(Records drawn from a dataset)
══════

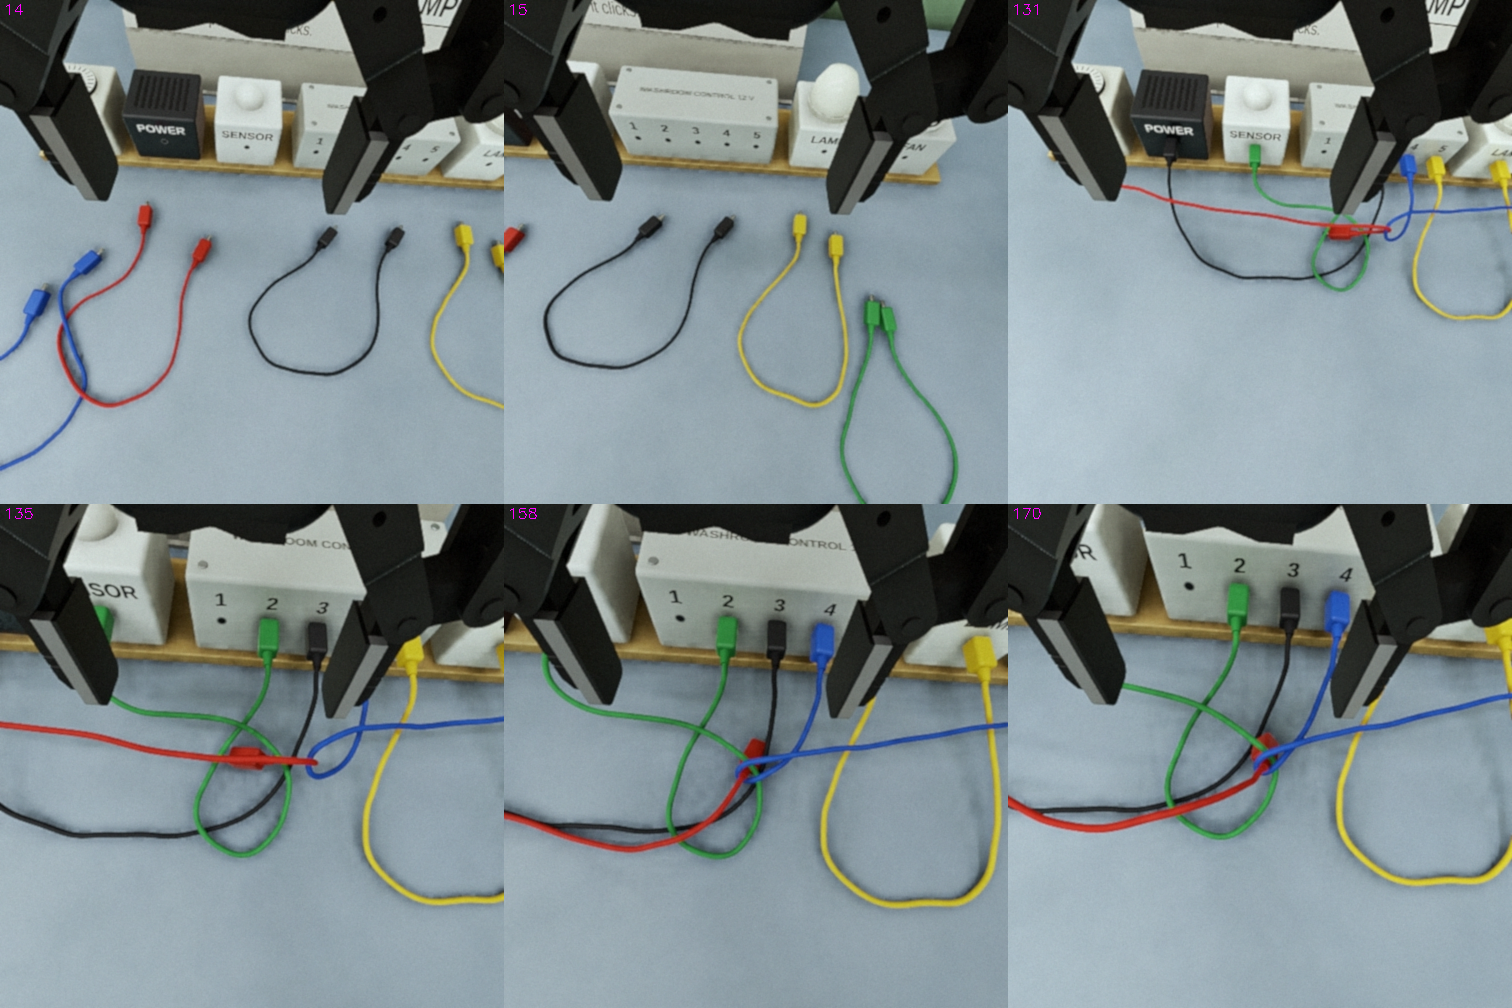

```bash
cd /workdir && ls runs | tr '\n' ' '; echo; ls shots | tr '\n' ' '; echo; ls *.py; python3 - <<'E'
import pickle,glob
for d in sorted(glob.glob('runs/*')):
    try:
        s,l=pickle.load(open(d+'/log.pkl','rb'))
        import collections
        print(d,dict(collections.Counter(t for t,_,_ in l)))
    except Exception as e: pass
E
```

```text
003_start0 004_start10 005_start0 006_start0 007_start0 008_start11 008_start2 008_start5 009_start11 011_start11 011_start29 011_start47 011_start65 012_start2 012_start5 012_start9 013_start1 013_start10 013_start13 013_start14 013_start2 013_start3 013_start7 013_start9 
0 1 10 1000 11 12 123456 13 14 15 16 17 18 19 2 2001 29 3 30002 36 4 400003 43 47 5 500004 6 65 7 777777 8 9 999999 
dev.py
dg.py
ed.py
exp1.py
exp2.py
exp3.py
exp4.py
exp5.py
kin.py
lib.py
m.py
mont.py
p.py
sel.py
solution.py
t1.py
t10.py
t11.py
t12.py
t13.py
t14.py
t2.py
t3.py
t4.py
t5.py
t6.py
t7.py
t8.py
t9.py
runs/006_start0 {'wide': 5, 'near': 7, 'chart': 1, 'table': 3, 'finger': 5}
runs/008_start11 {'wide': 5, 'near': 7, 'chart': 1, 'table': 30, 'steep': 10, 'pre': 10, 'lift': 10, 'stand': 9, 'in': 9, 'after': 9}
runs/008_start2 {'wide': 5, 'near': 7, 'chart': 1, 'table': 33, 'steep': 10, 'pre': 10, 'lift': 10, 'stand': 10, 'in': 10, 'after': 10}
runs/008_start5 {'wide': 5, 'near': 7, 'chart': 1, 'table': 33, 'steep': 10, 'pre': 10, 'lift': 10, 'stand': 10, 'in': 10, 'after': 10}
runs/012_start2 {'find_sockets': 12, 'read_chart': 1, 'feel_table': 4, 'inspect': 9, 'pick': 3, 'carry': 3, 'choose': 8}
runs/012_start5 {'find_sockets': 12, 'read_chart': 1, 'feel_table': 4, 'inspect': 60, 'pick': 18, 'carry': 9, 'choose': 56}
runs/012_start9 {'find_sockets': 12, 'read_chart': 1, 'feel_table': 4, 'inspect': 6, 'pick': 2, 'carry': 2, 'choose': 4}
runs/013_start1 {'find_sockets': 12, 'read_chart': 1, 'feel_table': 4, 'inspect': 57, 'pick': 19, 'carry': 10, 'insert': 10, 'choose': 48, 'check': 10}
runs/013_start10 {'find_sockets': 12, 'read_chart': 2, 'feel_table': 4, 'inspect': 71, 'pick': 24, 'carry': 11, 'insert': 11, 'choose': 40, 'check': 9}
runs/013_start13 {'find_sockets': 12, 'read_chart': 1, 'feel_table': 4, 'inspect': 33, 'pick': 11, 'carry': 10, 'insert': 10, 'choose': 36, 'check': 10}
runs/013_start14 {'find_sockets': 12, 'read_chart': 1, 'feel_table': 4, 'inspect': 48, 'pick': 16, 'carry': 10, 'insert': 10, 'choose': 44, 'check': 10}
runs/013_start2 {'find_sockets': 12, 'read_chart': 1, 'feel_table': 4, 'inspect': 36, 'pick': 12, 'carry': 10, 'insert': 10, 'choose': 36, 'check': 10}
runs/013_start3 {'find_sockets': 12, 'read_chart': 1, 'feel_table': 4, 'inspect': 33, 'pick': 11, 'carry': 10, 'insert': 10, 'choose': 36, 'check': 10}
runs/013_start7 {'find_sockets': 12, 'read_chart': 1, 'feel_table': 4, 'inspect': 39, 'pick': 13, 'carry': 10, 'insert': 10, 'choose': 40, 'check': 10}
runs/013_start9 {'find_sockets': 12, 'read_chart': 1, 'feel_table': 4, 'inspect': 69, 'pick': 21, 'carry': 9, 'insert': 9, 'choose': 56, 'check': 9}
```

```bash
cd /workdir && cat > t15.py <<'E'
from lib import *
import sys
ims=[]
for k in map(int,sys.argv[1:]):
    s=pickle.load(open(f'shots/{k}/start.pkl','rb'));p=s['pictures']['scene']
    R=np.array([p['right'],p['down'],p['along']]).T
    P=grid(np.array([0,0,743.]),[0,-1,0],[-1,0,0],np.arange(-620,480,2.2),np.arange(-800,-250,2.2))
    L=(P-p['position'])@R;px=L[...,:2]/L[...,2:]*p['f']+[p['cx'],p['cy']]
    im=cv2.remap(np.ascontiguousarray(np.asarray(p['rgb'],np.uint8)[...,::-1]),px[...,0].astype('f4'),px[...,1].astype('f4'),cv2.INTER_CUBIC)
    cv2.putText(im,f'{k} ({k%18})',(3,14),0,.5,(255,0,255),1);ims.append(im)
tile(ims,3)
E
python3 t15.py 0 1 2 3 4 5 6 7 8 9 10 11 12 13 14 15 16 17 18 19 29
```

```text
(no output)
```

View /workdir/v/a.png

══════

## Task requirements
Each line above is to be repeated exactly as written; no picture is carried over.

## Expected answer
```bash
cd /workdir && ls runs | tr '\n' ' '; echo; ls shots | tr '\n' ' '; echo; ls *.py; python3 - <<'E'
import pickle,glob
for d in sorted(glob.glob('runs/*')):
    try:
        s,l=pickle.load(open(d+'/log.pkl','rb'))
        import collections
        print(d,dict(collections.Counter(t for t,_,_ in l)))
    except Exception as e: pass
E
```

```text
003_start0 004_start10 005_start0 006_start0 007_start0 008_start11 008_start2 008_start5 009_start11 011_start11 011_start29 011_start47 011_start65 012_start2 012_start5 012_start9 013_start1 013_start10 013_start13 013_start14 013_start2 013_start3 013_start7 013_start9 
0 1 10 1000 11 12 123456 13 14 15 16 17 18 19 2 2001 29 3 30002 36 4 400003 43 47 5 500004 6 65 7 777777 8 9 999999 
dev.py
dg.py
ed.py
exp1.py
exp2.py
exp3.py
exp4.py
exp5.py
kin.py
lib.py
m.py
mont.py
p.py
sel.py
solution.py
t1.py
t10.py
t11.py
t12.py
t13.py
t14.py
t2.py
t3.py
t4.py
t5.py
t6.py
t7.py
t8.py
t9.py
runs/006_start0 {'wide': 5, 'near': 7, 'chart': 1, 'table': 3, 'finger': 5}
runs/008_start11 {'wide': 5, 'near': 7, 'chart': 1, 'table': 30, 'steep': 10, 'pre': 10, 'lift': 10, 'stand': 9, 'in': 9, 'after': 9}
runs/008_start2 {'wide': 5, 'near': 7, 'chart': 1, 'table': 33, 'steep': 10, 'pre': 10, 'lift': 10, 'stand': 10, 'in': 10, 'after': 10}
runs/008_start5 {'wide': 5, 'near': 7, 'chart': 1, 'table': 33, 'steep': 10, 'pre': 10, 'lift': 10, 'stand': 10, 'in': 10, 'after': 10}
runs/012_start2 {'find_sockets': 12, 'read_chart': 1, 'feel_table': 4, 'inspect': 9, 'pick': 3, 'carry': 3, 'choose': 8}
runs/012_start5 {'find_sockets': 12, 'read_chart': 1, 'feel_table': 4, 'inspect': 60, 'pick': 18, 'carry': 9, 'choose': 56}
runs/012_start9 {'find_sockets': 12, 'read_chart': 1, 'feel_table': 4, 'inspect': 6, 'pick': 2, 'carry': 2, 'choose': 4}
runs/013_start1 {'find_sockets': 12, 'read_chart': 1, 'feel_table': 4, 'inspect': 57, 'pick': 19, 'carry': 10, 'insert': 10, 'choose': 48, 'check': 10}
runs/013_start10 {'find_sockets': 12, 'read_chart': 2, 'feel_table': 4, 'inspect': 71, 'pick': 24, 'carry': 11, 'insert': 11, 'choose': 40, 'check': 9}
runs/013_start13 {'find_sockets': 12, 'read_chart': 1, 'feel_table': 4, 'inspect': 33, 'pick': 11, 'carry': 10, 'insert': 10, 'choose': 36, 'check': 10}
runs/013_start14 {'find_sockets': 12, 'read_chart': 1, 'feel_table': 4, 'inspect': 48, 'pick': 16, 'carry': 10, 'insert': 10, 'choose': 44, 'check': 10}
runs/013_start2 {'find_sockets': 12, 'read_chart': 1, 'feel_table': 4, 'inspect': 36, 'pick': 12, 'carry': 10, 'insert': 10, 'choose': 36, 'check': 10}
runs/013_start3 {'find_sockets': 12, 'read_chart': 1, 'feel_table': 4, 'inspect': 33, 'pick': 11, 'carry': 10, 'insert': 10, 'choose': 36, 'check': 10}
runs/013_start7 {'find_sockets': 12, 'read_chart': 1, 'feel_table': 4, 'inspect': 39, 'pick': 13, 'carry': 10, 'insert': 10, 'choose': 40, 'check': 10}
runs/013_start9 {'find_sockets': 12, 'read_chart': 1, 'feel_table': 4, 'inspect': 69, 'pick': 21, 'carry': 9, 'insert': 9, 'choose': 56, 'check': 9}
```

```bash
cd /workdir && cat > t15.py <<'E'
from lib import *
import sys
ims=[]
for k in map(int,sys.argv[1:]):
    s=pickle.load(open(f'shots/{k}/start.pkl','rb'));p=s['pictures']['scene']
    R=np.array([p['right'],p['down'],p['along']]).T
    P=grid(np.array([0,0,743.]),[0,-1,0],[-1,0,0],np.arange(-620,480,2.2),np.arange(-800,-250,2.2))
    L=(P-p['position'])@R;px=L[...,:2]/L[...,2:]*p['f']+[p['cx'],p['cy']]
    im=cv2.remap(np.ascontiguousarray(np.asarray(p['rgb'],np.uint8)[...,::-1]),px[...,0].astype('f4'),px[...,1].astype('f4'),cv2.INTER_CUBIC)
    cv2.putText(im,f'{k} ({k%18})',(3,14),0,.5,(255,0,255),1);ims.append(im)
tile(ims,3)
E
python3 t15.py 0 1 2 3 4 5 6 7 8 9 10 11 12 13 14 15 16 17 18 19 29
```

```text
(no output)
```

View /workdir/v/a.png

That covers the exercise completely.